OLG Frankfurt – Az.: 6 U 166/18 – Beschluss vom 25.03.2019

Die Berufung der Klägerin gegen das am 13.09.2018 verkündete Urteil der 5. Zivilkammer des Landgerichts Gießen wird auf Kosten der Klägerin zurückgewiesen.

Dieser Beschluss und das angefochtene Urteil sind ohne Sicherheitsleistung vorläufig vollstreckbar.

Der Berufungsstreitwert wird auf € 17.118,43 festgesetzt.

Gründe

I.

Von der Darstellung des Sachverhalts wird gemäß §§ 540 II i.V.m. 313a ZPO abgesehen.

II.

Die Berufung hat offensichtlich keine Aussicht auf Erfolg. Der Rechtssache kommt keine grundsätzliche Bedeutung zu. Es ist nicht zu erwarten, dass die mündliche Verhandlung zu einer weiteren Aufklärung des Sachverhalts führen kann.

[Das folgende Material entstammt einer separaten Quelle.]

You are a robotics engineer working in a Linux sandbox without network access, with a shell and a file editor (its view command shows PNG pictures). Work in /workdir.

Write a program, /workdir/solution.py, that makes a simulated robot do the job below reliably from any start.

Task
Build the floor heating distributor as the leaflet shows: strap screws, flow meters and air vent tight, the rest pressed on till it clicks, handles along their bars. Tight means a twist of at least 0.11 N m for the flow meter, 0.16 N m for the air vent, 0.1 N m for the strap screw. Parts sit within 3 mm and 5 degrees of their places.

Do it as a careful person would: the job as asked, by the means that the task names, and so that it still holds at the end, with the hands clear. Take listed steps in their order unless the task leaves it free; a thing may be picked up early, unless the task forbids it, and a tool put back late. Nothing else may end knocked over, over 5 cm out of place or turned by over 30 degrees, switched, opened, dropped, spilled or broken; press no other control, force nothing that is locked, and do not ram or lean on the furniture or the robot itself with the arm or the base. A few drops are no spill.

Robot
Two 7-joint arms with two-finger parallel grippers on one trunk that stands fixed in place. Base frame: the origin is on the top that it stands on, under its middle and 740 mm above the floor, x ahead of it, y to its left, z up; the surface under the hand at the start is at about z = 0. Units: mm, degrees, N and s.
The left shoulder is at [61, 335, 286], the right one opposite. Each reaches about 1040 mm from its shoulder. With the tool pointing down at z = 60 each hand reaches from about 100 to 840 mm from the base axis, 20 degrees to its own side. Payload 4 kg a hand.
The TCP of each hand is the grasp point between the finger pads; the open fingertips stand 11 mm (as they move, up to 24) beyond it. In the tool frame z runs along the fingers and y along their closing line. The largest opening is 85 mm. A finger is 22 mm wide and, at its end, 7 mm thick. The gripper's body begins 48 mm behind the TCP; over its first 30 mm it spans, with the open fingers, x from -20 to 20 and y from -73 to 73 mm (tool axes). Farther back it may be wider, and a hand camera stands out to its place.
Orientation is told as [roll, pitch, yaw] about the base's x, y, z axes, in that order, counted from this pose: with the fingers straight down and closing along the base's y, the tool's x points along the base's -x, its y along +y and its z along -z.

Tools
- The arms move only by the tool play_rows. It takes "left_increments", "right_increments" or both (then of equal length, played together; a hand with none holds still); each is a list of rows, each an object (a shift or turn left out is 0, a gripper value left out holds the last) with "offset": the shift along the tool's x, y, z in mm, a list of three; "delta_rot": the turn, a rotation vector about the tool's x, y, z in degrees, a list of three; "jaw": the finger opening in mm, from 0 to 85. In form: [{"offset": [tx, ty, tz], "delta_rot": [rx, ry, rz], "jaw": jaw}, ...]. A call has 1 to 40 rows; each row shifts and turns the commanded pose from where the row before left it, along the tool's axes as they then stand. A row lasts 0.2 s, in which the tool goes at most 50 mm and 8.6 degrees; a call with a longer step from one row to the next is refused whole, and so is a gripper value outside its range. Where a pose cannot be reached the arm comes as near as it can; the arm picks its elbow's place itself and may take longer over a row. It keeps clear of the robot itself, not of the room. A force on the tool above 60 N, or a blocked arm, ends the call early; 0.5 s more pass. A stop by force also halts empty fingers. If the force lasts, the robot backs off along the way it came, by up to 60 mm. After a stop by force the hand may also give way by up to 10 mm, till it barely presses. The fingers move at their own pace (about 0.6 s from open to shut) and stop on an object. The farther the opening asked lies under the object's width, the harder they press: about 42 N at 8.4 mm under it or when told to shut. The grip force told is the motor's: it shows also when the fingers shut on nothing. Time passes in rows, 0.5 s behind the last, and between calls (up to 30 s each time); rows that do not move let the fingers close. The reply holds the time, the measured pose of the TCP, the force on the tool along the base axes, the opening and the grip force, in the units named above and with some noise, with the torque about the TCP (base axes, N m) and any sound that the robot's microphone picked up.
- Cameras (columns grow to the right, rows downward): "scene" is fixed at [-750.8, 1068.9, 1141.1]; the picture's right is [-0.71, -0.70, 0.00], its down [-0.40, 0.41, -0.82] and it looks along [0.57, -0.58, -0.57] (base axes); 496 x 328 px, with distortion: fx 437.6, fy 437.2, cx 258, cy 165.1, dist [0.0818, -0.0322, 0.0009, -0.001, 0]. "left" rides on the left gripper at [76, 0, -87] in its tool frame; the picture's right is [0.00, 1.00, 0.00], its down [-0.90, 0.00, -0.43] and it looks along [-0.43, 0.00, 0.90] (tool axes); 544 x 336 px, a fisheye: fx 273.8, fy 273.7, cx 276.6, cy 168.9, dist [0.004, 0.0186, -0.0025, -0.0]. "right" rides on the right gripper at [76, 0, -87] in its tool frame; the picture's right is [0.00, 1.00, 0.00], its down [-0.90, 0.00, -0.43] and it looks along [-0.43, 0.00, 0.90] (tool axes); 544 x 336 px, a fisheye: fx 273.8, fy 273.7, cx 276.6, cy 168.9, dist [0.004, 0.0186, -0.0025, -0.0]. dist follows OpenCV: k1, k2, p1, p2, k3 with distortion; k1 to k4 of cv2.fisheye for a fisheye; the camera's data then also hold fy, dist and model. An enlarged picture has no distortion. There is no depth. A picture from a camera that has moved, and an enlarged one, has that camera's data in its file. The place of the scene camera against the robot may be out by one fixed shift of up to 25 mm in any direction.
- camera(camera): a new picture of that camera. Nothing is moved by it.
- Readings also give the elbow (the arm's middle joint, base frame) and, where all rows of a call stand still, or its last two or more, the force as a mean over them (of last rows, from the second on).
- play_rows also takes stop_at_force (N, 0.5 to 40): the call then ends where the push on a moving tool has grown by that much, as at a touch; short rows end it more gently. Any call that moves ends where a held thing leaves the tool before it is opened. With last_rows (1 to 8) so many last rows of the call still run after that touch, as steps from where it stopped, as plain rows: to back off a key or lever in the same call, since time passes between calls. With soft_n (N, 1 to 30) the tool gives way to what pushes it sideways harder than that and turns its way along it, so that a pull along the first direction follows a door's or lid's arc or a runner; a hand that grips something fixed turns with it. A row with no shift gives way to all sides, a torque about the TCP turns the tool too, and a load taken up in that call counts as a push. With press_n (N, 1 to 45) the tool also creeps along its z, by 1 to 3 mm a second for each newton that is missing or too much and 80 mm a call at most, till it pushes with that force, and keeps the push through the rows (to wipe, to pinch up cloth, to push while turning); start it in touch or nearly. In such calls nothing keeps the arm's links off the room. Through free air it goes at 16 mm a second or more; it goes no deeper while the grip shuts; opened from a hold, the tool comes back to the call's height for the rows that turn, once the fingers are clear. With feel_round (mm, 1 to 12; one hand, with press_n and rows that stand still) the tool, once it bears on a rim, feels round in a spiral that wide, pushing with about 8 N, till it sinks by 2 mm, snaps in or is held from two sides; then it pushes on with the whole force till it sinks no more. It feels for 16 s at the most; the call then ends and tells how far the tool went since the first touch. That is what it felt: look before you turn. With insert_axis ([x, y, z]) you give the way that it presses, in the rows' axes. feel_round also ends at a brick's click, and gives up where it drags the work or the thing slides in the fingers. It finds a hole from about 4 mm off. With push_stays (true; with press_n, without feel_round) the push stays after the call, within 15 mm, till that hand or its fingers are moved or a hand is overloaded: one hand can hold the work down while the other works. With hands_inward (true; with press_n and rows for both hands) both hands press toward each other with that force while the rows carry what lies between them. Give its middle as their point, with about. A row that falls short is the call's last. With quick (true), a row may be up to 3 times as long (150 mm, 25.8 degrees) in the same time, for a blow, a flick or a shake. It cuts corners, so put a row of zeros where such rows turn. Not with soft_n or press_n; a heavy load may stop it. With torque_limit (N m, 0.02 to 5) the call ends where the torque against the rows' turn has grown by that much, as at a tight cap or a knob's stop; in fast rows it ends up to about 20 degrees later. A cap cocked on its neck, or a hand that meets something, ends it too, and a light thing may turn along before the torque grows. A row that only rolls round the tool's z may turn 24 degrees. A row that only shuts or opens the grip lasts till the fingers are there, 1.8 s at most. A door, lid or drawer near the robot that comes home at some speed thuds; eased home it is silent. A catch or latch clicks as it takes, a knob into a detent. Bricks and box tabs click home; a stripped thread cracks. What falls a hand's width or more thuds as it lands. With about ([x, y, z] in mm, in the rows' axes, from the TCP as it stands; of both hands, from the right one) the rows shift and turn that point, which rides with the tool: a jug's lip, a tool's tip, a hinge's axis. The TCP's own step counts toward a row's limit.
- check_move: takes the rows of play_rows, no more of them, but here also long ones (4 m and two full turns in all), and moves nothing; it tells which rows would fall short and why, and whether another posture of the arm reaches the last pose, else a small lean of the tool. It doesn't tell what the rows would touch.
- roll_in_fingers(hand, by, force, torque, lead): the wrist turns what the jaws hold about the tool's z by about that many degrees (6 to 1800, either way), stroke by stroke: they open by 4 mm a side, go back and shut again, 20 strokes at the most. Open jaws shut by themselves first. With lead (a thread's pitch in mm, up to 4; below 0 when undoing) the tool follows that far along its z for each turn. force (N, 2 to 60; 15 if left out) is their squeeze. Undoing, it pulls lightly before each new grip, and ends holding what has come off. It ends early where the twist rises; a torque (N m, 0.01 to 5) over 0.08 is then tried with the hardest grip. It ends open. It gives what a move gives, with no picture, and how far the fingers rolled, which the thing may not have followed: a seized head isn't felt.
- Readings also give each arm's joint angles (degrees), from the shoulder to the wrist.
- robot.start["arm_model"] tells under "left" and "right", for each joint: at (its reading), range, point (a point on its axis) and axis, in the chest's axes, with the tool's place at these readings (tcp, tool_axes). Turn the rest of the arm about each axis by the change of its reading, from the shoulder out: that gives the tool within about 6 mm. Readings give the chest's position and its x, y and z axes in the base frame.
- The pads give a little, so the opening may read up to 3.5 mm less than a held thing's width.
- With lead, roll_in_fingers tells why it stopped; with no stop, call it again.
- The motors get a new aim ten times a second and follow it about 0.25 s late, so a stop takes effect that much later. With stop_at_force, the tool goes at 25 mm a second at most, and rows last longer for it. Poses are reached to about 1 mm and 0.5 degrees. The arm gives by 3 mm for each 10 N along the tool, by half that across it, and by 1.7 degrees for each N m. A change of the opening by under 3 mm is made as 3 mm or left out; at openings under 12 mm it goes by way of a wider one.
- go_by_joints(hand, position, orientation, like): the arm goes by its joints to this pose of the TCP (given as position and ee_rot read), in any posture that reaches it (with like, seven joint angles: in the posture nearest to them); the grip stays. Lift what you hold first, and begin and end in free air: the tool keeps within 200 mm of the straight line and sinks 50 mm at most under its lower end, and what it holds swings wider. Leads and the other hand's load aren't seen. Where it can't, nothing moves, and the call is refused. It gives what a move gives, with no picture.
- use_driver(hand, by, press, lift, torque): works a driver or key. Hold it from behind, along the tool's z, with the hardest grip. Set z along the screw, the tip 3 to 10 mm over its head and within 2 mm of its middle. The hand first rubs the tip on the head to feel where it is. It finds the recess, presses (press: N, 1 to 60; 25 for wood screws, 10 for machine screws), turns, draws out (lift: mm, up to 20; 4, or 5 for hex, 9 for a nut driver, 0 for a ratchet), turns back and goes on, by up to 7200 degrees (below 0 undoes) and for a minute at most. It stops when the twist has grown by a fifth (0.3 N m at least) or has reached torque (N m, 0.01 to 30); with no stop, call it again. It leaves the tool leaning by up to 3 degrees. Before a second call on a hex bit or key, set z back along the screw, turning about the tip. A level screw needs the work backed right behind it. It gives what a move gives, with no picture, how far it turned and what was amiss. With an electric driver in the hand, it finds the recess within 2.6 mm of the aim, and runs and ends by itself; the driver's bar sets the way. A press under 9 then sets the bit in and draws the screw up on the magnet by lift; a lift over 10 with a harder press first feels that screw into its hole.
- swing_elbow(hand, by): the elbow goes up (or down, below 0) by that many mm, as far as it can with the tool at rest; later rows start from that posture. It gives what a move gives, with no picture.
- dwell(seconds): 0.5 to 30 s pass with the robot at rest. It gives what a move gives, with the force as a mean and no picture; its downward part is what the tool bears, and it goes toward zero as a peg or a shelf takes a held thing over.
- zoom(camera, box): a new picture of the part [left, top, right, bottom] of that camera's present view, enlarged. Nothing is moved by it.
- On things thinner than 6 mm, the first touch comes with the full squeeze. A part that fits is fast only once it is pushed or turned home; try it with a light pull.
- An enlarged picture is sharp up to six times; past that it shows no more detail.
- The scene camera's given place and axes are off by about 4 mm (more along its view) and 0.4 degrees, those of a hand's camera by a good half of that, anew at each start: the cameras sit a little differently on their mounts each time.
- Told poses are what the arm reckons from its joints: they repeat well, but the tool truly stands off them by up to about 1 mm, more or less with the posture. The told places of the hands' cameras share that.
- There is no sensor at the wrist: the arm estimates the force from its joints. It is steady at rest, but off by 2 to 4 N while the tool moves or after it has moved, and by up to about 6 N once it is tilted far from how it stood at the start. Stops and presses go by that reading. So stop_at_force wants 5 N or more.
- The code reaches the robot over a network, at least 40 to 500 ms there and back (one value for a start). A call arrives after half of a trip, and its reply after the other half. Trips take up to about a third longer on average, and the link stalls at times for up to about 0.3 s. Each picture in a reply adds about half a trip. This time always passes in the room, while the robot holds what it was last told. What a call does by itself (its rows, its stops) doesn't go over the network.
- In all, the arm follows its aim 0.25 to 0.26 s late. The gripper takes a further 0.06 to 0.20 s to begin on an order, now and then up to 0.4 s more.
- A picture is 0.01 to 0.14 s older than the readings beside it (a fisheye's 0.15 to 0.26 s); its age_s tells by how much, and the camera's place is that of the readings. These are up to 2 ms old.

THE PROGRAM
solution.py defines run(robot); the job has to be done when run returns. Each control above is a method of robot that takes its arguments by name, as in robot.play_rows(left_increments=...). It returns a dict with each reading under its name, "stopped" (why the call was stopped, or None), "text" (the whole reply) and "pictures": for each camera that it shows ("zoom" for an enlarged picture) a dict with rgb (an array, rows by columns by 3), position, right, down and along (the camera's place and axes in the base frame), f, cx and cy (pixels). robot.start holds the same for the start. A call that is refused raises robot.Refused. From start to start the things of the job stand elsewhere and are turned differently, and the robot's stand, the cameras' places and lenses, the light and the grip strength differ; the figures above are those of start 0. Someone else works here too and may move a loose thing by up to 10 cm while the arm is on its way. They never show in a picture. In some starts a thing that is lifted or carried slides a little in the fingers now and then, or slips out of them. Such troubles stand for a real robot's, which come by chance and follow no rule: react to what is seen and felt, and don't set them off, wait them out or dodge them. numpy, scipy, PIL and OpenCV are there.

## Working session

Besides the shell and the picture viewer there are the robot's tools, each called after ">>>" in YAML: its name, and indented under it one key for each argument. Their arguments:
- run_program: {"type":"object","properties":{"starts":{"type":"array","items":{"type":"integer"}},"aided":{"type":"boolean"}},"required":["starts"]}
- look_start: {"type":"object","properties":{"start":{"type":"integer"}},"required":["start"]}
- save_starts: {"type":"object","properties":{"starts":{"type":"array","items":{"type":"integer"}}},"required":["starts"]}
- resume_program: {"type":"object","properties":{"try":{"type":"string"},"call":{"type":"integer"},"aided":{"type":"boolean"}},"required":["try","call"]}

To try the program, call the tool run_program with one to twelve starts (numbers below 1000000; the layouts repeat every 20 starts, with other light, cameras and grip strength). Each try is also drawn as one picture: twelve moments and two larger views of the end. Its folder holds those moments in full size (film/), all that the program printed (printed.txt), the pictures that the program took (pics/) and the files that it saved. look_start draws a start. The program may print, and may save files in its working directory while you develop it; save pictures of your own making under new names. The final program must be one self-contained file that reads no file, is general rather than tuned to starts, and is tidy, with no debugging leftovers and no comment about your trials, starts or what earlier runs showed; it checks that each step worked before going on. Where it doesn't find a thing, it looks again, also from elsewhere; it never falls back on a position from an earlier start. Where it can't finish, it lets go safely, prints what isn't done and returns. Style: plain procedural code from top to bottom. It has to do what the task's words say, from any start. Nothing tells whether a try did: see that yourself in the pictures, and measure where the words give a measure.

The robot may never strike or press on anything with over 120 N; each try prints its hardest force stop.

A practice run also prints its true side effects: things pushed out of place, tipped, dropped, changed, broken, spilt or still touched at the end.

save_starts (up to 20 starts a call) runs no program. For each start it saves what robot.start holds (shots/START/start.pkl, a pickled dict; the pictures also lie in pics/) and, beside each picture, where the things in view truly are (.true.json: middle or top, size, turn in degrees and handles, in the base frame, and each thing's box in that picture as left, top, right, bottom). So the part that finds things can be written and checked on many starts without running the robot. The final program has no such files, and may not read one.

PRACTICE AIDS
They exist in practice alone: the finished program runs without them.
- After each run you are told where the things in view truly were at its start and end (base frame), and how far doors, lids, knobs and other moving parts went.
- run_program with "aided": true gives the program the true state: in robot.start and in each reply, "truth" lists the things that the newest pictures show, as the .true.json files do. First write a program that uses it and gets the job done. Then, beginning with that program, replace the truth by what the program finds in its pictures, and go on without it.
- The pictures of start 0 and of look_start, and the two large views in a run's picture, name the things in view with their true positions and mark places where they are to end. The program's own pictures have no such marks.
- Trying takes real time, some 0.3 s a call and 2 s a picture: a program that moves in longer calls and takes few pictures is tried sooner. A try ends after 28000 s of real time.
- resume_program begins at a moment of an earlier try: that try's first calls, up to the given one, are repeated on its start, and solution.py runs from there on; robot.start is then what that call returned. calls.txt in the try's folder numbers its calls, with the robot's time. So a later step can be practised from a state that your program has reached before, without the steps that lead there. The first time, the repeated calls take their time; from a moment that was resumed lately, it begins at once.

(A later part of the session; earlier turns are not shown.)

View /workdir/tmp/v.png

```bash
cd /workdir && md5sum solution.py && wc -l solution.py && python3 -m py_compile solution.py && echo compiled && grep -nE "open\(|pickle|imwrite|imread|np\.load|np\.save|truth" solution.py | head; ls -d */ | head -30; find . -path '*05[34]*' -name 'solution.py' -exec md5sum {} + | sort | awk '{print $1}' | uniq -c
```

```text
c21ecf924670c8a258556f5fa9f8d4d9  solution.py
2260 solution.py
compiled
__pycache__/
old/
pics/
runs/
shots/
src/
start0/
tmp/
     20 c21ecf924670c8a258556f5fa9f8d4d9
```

1) Der Senat hat die Klägerin bereits mit Beschluss vom 27.02.2019 darauf hingewiesen, warum er beabsichtigt, das Rechtsmittel durch einstimmigen Beschluss gem. § 522 Abs. 2 ZPO zurückzuweisen. Er hat ausgeführt:

Das Landgericht hat zu Recht die auf Schadensersatz gerichtete Klage abgewiesen. Die Schädigung des Hundes kann dem Beklagten haftungsrechtlich nicht zugeordnet werden.

1.) Wie das Landgericht zu Recht festgestellt hat, fehlt es bereits an einer adäquat-kausalen Herbeiführung des Knochenbruchs durch das Werfen des Balles.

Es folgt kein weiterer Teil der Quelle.